An absorbing, unusually candid video essay is included in Kino Lorber’s All Night Long Bluray (5.26.20), which I only just watched last night.

Titled “All Night Wrong,” it’s a recollection from screenwriter W.D Richter (Slither, Invasion of the Body Snatchers, Brubaker, The Adventures of Buckaroo Banzai) about why the film didn’t really work.

I happen to disagree. I think All Night Long is a decent half-and-halfer. Directed by Jean-Claude Tramont and costarring Gene Hackman and the curiously miscast Barbra Streisand, it’s a dry, somewhat quirky romantic comedy that ambles along, doesn’t grossly offend and occasionally kicks into gear by way of irreverence or what-have-you.


All Night Long screenwriter W.D, Richjter as featured in Kino Lorber video essay, “All Night Wrong.”

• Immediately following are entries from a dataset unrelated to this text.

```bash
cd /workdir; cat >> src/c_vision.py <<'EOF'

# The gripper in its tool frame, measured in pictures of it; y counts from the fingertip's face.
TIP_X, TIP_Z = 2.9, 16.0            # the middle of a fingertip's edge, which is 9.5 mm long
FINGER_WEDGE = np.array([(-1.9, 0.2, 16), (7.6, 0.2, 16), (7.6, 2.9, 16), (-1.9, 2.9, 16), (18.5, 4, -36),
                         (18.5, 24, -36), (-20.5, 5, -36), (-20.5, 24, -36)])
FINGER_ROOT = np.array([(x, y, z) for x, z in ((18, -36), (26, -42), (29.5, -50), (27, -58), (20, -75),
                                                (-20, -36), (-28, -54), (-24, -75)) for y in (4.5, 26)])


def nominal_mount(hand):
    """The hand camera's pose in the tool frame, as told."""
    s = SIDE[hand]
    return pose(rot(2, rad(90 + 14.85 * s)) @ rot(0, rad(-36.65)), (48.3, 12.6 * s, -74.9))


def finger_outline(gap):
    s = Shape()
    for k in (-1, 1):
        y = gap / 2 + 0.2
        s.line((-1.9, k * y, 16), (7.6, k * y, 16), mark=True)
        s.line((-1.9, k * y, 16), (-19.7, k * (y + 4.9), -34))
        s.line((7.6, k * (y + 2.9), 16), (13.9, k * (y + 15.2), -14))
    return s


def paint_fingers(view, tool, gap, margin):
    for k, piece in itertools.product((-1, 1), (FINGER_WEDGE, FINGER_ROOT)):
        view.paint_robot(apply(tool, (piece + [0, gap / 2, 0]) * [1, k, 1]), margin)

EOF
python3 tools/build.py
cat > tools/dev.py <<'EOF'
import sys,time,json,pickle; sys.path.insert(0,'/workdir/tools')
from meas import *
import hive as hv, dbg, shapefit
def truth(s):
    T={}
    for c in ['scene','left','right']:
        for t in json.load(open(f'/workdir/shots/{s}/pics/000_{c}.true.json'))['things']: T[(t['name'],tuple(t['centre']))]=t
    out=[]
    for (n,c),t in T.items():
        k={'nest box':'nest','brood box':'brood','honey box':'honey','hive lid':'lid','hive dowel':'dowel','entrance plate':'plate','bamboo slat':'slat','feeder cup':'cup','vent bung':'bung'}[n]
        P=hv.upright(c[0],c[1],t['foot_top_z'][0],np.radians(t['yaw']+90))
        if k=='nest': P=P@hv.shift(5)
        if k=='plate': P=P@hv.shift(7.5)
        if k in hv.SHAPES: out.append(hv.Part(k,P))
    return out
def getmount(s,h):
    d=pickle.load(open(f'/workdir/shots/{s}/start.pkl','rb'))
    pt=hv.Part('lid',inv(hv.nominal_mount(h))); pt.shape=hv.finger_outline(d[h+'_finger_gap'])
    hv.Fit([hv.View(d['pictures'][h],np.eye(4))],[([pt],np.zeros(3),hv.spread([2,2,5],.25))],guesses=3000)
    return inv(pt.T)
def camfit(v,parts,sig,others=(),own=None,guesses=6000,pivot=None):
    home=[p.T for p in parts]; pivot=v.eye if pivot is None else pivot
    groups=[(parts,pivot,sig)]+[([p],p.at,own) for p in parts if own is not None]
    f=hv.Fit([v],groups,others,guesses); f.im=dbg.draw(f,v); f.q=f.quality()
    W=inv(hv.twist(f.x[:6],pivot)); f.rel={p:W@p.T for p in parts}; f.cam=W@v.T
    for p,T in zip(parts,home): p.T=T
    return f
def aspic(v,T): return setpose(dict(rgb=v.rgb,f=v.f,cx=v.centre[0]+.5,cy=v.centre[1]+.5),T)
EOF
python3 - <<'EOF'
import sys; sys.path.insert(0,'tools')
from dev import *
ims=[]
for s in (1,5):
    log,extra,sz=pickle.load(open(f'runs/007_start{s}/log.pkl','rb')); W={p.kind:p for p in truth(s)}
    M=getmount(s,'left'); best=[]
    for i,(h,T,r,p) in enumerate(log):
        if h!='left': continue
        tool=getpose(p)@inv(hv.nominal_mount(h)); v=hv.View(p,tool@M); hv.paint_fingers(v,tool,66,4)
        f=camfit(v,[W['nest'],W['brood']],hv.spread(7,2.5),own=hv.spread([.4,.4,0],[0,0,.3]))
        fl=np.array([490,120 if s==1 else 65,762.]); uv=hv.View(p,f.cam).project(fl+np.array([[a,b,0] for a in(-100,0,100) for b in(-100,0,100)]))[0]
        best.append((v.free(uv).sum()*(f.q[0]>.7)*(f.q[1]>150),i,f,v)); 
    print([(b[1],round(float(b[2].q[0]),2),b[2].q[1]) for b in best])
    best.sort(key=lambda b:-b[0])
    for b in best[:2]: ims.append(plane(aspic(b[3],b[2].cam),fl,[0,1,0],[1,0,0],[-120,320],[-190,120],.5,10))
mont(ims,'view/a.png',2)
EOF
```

Richter wrote a low-key, European-toned screenplay that was intended to resemble a Mike Leigh film. It originally costarred Hackman and Lisa Eichorn. But the hoped-for chemistry between Hackman and Eichorn didn’t happen, and so Eichorn was jettisoned after a week of shooting and Streisand, of all people, stepped in at the urging of her hotshot agent, Sue Mengers, who was married to Tramont.

Streisand didn’t demand any rewrites or pull any big superstar moves — she just played the Eichorn role as written. But it was an odd fit. And Tramont, unfortunately, decided to throw in a lot of crude slapstick business that really didn’t work, and so the film felt tonally off-balanced.

All Night Long is great when it cleaves to Hackman’s middle-aged insouciance — his character’s loathing for middle-class conventionality. And Streisand isn’t half bad. But the best part of the Bluray package is the Richter essay — I found it much more engaging than the film.

Pauline Kael in “Taking It All In”: “This sophisticated slapstick romance is a happy surprise. Hackman, doing the kind of comic acting that rings true on every note, plays a Los Angeles business executive who gives up the phony obligations he has accumulated, drops out, and tries to find a way to do what he enjoys. Streisand plays a soft-spoken bleached blonde — intuitive and cuddly — who joins him.

“Directed by Jean-Claude Tramont and written by W.D. ‘Rick’ Richter, it has a distinctive comic sensibility; at times it suggests Tati, at other times W.C. Fields, and then, maybe, Lubitsch or Max Ophüls.

“With Dennis Quaid as Hackman’s muscular, inarticulate son; Diane Ladd as Hackman’s wife; Kevin Dobson as Streisand’s husband; and William Daniels as a lawyer. The poignant music that is heard is José Padilla’s ‘La Violetera,’ which was also heard in Chaplin’s City Lights.”